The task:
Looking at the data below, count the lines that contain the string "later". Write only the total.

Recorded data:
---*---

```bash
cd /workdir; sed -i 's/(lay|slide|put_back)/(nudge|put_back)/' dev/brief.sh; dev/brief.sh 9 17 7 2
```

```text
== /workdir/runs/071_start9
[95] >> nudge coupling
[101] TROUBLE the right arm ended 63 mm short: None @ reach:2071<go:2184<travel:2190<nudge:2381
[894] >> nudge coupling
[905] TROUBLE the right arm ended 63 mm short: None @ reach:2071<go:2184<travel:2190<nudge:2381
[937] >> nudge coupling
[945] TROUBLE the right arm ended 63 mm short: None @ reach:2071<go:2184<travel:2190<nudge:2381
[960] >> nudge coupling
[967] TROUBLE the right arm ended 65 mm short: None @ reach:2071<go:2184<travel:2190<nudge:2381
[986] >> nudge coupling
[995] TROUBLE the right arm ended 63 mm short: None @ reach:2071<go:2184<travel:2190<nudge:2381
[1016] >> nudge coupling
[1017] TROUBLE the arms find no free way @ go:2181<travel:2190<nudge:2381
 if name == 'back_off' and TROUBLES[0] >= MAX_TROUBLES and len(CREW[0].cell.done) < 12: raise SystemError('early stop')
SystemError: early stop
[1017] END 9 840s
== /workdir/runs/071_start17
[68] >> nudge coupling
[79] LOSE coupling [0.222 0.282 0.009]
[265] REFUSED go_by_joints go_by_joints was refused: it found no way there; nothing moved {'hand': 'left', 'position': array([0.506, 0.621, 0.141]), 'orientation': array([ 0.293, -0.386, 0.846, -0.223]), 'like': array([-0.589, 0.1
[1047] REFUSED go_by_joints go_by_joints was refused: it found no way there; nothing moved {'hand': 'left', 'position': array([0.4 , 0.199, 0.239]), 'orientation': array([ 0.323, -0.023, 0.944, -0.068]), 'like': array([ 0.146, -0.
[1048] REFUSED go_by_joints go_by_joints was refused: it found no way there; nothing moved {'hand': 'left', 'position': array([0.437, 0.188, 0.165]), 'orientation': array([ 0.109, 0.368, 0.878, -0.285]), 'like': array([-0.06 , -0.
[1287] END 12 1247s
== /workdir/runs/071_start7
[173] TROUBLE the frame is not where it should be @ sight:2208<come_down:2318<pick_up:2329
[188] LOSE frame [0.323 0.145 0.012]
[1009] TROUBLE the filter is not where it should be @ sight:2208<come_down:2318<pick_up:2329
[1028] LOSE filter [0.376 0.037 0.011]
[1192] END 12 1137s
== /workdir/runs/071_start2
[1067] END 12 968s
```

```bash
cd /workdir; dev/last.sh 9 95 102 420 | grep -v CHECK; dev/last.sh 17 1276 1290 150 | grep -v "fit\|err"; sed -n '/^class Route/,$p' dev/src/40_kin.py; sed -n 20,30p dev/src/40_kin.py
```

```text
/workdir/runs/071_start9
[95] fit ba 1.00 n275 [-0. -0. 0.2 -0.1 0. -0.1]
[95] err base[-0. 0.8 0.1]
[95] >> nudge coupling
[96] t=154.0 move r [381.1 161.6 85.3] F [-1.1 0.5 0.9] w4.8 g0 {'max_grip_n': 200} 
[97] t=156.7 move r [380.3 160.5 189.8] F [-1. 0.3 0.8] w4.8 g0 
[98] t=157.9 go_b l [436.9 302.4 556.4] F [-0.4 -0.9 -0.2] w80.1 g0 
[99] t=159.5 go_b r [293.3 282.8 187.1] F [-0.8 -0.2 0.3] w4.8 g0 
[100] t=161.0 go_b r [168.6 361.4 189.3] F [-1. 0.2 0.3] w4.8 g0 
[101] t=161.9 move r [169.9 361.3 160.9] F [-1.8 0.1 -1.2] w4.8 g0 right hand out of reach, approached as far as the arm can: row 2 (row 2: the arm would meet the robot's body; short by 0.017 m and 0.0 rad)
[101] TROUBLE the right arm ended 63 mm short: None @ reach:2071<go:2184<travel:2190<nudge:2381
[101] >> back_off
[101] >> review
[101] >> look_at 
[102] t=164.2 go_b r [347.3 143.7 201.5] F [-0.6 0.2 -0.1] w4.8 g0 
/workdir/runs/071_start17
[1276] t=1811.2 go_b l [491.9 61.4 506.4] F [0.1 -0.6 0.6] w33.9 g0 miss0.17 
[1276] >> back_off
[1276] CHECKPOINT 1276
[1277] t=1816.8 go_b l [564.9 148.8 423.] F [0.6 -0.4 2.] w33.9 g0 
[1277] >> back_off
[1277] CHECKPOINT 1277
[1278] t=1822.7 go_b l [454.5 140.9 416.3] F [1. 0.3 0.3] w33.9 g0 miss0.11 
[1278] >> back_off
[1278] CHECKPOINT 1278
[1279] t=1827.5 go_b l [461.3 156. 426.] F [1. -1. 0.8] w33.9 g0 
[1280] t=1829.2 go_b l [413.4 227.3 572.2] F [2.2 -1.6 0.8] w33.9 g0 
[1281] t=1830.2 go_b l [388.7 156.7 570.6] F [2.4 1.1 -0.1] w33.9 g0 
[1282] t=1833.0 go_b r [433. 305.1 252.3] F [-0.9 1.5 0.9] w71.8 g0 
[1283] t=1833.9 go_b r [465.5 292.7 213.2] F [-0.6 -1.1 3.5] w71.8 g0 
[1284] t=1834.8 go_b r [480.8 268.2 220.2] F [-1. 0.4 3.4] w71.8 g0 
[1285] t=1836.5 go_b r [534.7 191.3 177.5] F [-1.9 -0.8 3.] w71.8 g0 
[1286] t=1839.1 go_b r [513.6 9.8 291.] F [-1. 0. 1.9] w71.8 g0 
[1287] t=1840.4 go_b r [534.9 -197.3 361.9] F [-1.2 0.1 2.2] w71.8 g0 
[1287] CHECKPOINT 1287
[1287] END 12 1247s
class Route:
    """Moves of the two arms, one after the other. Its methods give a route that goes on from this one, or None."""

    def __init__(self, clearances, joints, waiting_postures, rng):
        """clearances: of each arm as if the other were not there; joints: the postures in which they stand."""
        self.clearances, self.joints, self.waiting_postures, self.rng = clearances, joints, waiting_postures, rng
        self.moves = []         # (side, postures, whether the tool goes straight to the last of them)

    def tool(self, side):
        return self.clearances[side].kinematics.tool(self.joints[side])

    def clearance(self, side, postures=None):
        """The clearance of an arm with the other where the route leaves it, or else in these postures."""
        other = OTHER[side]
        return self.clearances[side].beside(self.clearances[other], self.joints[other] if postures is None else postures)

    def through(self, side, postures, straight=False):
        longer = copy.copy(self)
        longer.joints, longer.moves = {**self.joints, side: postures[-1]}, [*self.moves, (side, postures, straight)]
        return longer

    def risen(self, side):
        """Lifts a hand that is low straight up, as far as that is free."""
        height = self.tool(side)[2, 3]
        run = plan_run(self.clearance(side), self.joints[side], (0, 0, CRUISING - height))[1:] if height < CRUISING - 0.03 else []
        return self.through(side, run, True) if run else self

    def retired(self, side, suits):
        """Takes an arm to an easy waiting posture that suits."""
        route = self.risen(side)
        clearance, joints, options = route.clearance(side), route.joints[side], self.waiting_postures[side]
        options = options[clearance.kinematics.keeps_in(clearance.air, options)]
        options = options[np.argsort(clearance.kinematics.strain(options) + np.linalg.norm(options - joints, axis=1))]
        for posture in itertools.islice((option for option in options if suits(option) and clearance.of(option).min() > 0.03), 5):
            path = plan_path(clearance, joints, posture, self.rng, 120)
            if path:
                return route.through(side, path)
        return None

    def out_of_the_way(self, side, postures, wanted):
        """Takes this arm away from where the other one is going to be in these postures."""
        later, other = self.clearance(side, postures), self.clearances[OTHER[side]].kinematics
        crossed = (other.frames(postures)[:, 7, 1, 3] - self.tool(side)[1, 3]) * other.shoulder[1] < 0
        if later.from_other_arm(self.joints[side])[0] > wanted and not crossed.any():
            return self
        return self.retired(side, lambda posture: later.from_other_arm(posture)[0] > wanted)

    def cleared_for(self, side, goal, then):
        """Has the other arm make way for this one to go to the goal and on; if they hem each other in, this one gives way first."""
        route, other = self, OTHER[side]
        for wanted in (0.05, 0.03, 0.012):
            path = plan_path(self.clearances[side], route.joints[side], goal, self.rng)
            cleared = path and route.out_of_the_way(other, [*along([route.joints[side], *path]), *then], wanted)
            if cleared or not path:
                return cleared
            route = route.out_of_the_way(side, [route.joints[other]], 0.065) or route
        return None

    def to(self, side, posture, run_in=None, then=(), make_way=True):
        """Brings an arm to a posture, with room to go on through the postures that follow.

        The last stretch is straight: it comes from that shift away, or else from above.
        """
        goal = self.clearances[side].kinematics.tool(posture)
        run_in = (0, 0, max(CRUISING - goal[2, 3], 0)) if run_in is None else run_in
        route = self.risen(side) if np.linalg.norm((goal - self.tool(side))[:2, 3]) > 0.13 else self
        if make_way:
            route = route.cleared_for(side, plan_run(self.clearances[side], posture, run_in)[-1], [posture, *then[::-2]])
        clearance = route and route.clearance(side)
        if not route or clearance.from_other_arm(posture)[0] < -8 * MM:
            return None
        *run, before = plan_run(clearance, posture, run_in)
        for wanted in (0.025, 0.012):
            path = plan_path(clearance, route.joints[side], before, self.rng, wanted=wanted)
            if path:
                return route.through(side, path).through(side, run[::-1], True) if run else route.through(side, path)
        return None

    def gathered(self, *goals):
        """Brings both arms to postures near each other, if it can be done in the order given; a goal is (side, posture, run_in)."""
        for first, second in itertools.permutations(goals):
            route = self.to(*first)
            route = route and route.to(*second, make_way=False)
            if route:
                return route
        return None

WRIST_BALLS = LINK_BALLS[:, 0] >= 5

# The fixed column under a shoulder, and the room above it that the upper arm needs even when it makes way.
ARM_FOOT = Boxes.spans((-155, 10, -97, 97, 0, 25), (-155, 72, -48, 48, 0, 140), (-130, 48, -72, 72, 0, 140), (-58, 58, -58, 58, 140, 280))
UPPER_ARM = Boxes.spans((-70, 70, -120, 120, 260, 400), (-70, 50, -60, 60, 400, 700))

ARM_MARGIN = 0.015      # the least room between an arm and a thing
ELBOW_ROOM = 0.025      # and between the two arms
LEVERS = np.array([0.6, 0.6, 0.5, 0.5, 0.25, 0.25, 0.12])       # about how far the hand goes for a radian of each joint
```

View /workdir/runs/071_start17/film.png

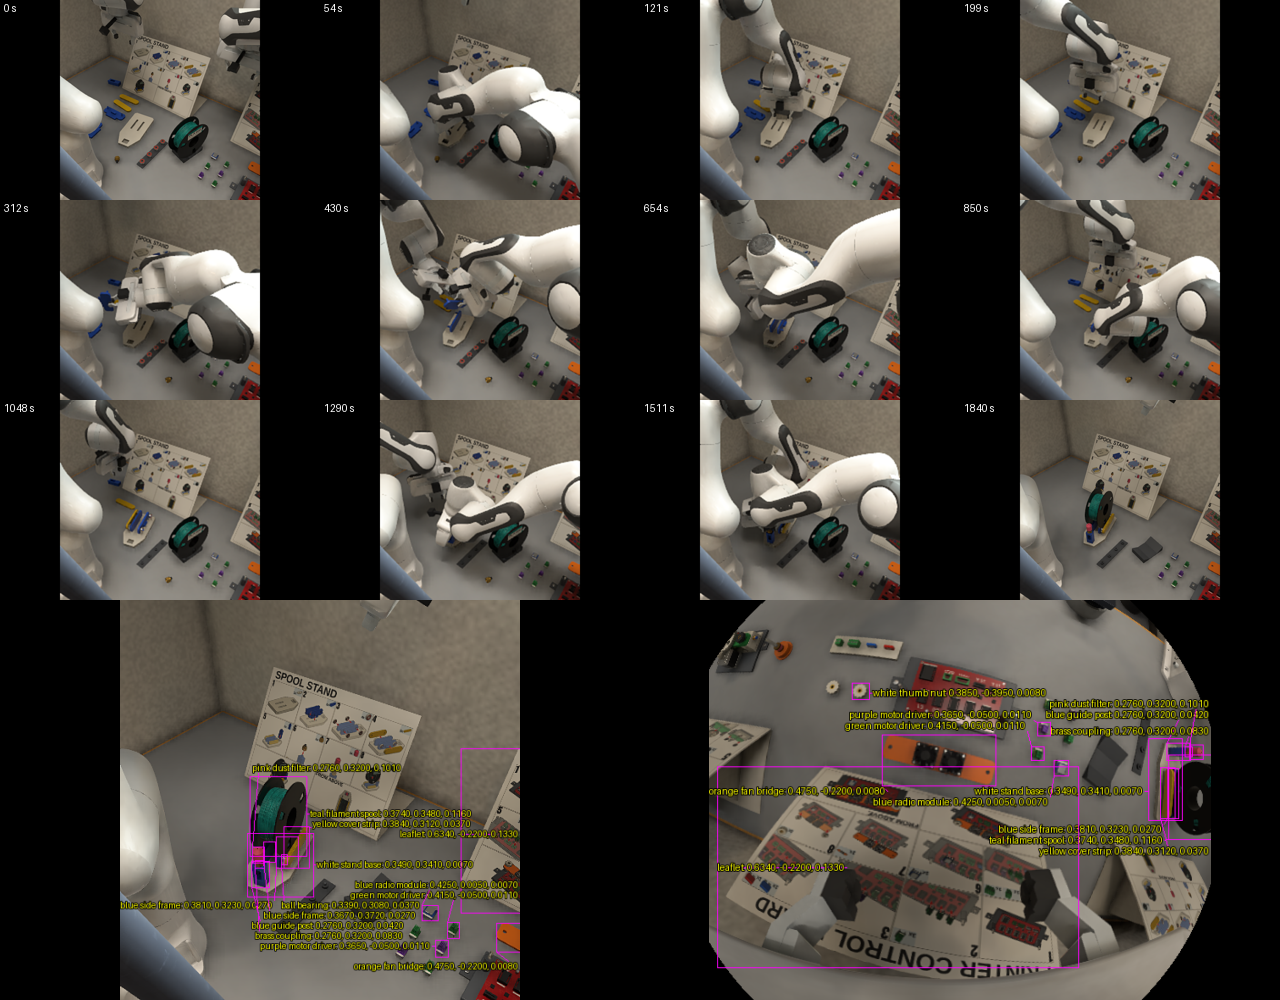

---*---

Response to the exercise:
3